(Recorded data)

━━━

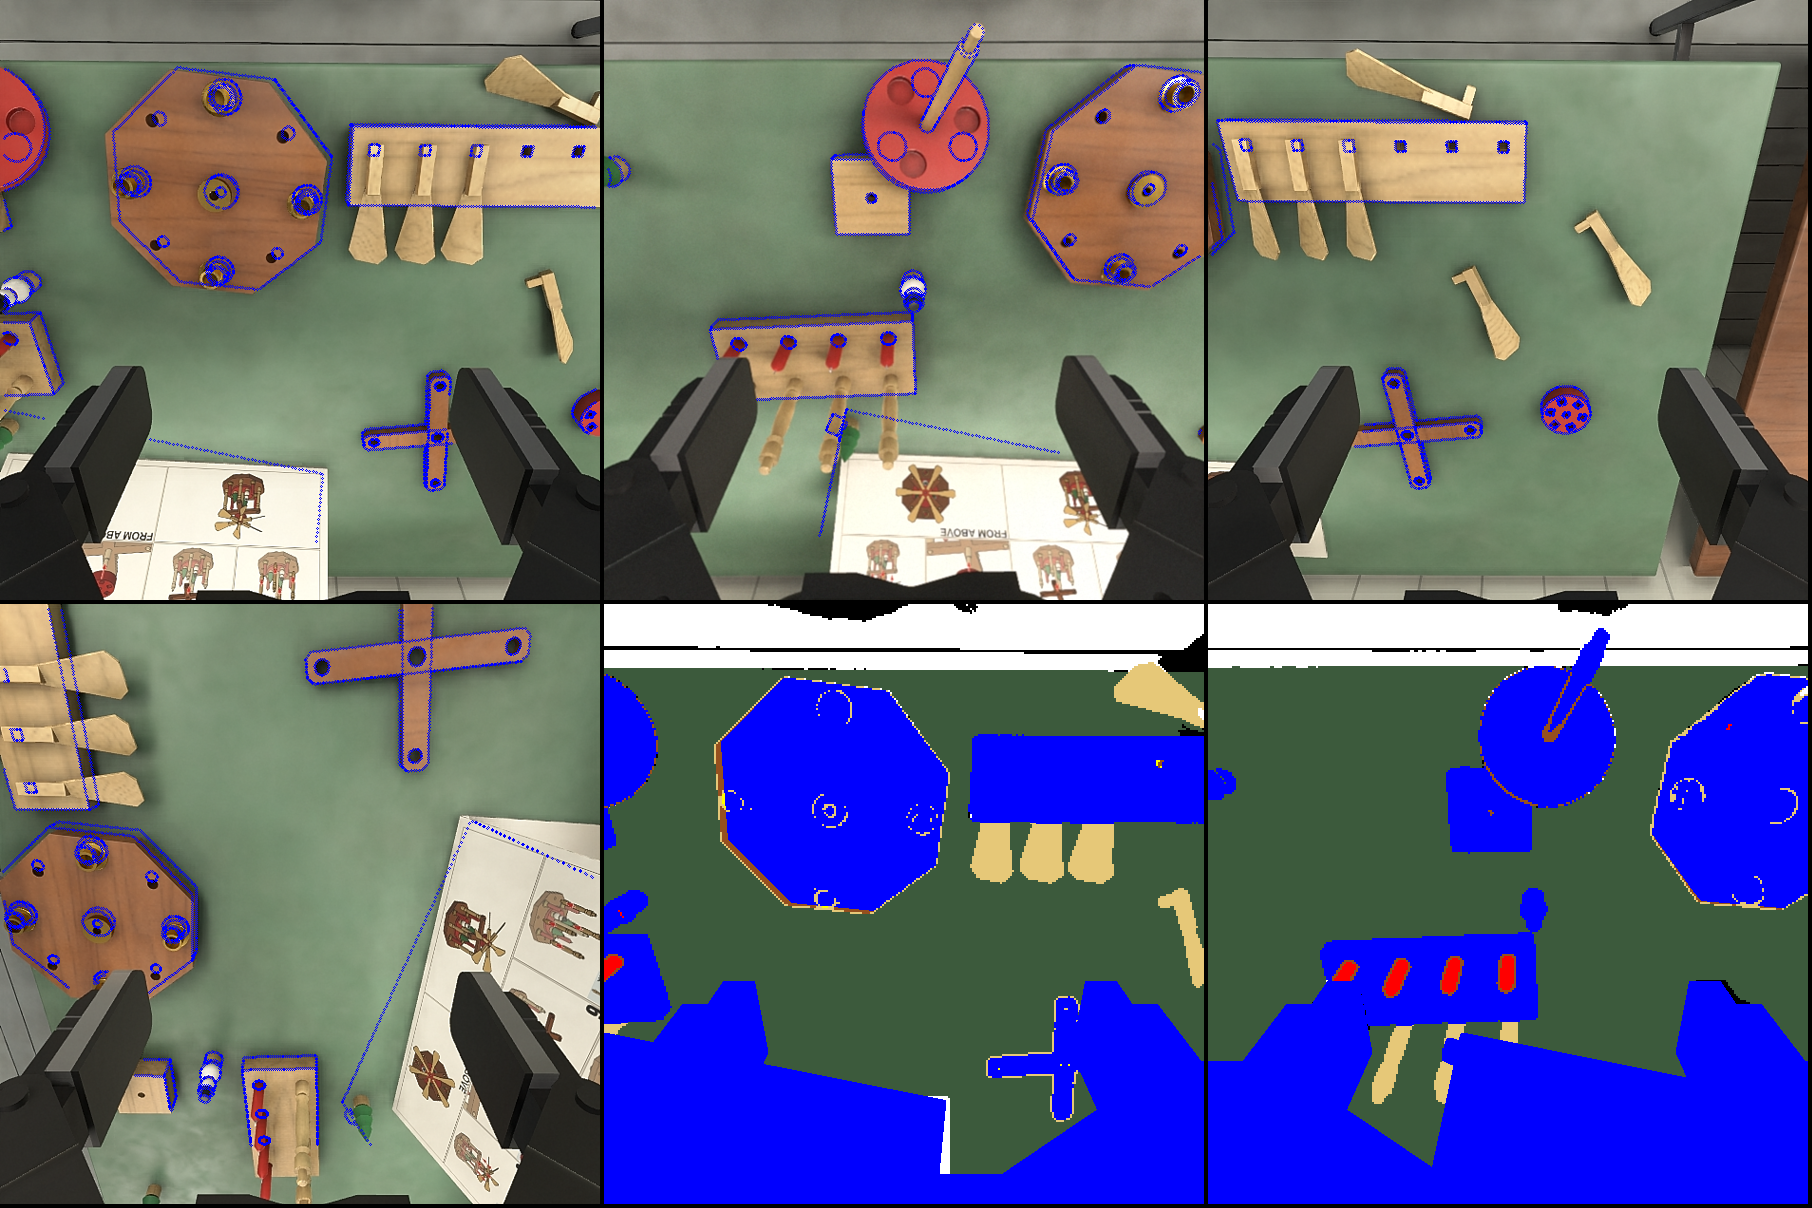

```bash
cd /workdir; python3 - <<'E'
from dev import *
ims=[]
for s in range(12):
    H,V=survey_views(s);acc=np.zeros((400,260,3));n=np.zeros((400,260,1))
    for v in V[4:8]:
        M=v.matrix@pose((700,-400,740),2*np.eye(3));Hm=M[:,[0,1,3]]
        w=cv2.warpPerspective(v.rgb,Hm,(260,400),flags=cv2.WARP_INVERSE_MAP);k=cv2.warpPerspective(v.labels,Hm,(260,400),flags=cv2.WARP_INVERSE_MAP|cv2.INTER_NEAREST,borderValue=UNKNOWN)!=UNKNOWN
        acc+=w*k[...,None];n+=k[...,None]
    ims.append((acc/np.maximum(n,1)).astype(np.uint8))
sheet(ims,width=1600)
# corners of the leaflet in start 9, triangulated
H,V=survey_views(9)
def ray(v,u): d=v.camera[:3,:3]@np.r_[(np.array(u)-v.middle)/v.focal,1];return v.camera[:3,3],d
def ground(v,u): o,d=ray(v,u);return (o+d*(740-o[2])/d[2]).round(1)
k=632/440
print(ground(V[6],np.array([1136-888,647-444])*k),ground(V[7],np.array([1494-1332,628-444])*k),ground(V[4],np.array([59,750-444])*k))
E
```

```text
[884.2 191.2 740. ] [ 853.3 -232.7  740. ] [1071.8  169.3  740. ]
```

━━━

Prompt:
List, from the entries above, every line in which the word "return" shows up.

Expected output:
def ray(v,u): d=v.camera[:3,:3]@np.r_[(np.array(u)-v.middle)/v.focal,1];return v.camera[:3,3],d
def ground(v,u): o,d=ray(v,u);return (o+d*(740-o[2])/d[2]).round(1)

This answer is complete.